The endocytic pathway followed by RTKs, and in particular by EGFR, has been widely studied (reviewed in Sorkin and Waters, 1993
). Upon ligand binding, EGFR enters clathrin-coated pits at the cell surfaces, is internalized by clathrin-coated vesicles, and reaches early endosomes where sorting occurs to the plasma membrane for receptor recycling or to late endosomes and lysosomes for down-regulation.

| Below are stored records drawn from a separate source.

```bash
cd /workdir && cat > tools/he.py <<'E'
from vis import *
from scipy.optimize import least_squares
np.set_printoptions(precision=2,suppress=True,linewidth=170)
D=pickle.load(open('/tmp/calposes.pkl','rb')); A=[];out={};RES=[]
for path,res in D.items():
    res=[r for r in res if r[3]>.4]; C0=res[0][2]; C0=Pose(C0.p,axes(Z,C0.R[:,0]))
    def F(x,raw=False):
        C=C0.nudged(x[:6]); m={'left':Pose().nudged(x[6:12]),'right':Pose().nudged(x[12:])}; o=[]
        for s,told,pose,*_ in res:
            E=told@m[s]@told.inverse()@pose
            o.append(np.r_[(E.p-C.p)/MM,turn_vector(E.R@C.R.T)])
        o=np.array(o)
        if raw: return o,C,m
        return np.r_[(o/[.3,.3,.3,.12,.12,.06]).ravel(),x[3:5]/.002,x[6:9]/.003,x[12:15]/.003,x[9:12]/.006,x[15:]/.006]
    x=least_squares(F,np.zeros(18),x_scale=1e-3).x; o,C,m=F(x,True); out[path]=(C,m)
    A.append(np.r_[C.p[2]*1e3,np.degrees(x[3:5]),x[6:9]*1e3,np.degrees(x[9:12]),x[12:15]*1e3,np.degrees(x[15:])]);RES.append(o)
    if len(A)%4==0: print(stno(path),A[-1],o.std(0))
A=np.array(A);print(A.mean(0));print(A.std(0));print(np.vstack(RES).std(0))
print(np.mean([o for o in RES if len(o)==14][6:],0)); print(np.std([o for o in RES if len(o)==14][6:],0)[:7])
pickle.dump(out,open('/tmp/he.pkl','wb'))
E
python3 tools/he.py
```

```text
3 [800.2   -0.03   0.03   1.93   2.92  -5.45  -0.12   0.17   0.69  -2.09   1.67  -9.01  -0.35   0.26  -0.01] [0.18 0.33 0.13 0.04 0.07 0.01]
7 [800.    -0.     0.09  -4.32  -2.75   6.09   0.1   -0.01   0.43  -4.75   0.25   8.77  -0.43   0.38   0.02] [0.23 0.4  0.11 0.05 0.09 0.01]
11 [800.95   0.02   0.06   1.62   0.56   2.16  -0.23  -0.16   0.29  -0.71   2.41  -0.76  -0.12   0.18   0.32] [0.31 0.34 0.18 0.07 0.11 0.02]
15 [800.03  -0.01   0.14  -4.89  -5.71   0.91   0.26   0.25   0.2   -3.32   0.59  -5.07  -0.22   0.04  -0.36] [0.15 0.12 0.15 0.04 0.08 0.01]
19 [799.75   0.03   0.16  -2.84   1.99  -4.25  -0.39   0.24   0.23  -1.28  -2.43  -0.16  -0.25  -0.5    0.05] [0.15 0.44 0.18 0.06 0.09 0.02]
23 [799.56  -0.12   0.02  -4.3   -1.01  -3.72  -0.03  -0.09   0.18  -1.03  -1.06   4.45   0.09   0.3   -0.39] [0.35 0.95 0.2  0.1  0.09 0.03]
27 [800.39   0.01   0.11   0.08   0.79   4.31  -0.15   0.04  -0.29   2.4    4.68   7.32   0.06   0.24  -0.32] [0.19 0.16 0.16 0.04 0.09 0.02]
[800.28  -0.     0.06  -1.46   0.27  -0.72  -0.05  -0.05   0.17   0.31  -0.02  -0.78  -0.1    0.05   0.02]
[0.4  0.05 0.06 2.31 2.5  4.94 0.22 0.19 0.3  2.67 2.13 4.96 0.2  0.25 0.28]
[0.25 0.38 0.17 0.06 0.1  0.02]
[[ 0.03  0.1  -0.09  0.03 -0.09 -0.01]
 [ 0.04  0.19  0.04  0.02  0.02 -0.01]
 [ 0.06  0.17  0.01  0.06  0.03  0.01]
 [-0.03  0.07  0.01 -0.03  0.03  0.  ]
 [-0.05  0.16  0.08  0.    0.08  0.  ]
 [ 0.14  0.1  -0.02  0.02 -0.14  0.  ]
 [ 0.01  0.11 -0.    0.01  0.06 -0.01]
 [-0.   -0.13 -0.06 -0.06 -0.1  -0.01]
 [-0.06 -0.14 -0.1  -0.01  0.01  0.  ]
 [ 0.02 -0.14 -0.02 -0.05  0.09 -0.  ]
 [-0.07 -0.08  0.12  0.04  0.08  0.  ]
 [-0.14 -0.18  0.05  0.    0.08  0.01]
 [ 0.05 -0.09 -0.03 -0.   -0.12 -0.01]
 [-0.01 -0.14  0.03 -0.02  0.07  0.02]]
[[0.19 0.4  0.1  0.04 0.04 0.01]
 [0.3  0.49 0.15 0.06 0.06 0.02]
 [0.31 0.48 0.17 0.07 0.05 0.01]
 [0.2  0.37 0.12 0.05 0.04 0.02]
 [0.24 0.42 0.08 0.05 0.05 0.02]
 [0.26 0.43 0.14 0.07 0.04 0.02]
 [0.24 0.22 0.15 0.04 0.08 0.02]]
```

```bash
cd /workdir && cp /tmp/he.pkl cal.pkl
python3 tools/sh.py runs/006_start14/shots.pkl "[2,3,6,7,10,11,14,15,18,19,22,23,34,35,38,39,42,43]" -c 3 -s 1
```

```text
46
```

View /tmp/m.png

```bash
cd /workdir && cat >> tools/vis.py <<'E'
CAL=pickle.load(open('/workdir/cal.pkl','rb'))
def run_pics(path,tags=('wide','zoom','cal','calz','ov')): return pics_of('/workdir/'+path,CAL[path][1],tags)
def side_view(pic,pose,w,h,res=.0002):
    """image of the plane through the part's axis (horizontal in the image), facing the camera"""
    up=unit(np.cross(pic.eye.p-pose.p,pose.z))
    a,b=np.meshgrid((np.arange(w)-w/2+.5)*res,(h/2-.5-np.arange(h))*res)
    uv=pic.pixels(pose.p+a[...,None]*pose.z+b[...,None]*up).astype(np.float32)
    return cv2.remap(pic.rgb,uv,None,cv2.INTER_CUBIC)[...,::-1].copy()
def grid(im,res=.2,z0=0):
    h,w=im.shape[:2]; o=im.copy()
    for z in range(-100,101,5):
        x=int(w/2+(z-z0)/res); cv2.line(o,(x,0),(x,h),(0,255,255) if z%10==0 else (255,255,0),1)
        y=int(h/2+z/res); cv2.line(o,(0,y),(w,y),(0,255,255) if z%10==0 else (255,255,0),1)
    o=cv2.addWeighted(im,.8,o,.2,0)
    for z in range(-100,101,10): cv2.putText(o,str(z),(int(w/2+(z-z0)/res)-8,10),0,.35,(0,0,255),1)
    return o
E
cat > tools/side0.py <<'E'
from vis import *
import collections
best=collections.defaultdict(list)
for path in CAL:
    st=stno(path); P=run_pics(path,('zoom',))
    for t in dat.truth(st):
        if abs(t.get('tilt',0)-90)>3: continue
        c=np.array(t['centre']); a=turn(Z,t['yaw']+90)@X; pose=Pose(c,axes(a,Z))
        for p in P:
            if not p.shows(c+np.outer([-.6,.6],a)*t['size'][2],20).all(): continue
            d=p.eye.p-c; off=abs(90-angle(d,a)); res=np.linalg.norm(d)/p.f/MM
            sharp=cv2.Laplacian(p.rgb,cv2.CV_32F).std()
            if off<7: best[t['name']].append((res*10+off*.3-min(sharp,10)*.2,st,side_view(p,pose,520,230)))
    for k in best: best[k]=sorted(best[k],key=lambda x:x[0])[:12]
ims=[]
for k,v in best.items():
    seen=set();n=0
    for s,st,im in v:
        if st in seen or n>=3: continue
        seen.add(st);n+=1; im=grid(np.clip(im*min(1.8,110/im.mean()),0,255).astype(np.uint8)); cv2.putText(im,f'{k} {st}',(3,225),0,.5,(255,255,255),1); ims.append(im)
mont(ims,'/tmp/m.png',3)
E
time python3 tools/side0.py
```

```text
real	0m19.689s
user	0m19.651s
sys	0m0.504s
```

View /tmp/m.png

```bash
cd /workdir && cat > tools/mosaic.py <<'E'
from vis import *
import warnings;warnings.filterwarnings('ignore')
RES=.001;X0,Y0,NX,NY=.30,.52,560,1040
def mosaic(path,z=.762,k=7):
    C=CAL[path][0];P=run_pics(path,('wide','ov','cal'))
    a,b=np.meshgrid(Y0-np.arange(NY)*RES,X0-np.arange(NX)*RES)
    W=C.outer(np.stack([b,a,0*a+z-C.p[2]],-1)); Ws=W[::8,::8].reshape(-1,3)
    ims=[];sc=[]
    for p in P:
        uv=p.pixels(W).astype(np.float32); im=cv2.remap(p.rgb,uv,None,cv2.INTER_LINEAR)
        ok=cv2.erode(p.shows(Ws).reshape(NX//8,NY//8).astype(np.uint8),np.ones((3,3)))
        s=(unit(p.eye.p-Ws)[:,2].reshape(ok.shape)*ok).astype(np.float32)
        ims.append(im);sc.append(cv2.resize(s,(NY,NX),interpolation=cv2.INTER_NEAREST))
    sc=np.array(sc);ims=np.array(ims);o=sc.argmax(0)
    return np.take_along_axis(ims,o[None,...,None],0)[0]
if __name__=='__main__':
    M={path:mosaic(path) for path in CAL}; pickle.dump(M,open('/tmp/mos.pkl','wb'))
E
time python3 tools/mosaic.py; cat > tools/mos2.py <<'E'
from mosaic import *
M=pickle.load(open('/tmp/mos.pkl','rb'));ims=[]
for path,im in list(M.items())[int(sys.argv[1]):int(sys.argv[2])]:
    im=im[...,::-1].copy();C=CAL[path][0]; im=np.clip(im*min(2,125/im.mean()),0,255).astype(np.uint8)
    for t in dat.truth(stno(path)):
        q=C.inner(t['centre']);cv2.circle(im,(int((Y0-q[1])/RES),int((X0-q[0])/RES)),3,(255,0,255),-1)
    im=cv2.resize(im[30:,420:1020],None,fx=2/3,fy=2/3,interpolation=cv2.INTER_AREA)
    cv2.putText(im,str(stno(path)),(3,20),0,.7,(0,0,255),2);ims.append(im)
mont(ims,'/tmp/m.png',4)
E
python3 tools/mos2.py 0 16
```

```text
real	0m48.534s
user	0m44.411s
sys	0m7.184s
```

Several lines of evidence (reviewed in Di Fiore et al., 1997
) suggest that eps15 plays a role in the control of endocytosis, a possibility that is antagonized, however, by the observation that eps15 distribution does not change appreciably upon ligand-induced endocytosis of the EGFR (Tebar et al., 1996
; Van Delft et al., 1997b
). We were conversely able to show that the eps15 undergoes dramatic relocalization during EGFR endocytosis, by first being recruited to the plasma membrane and then colocalizing with the EGFR in early and late endosomes.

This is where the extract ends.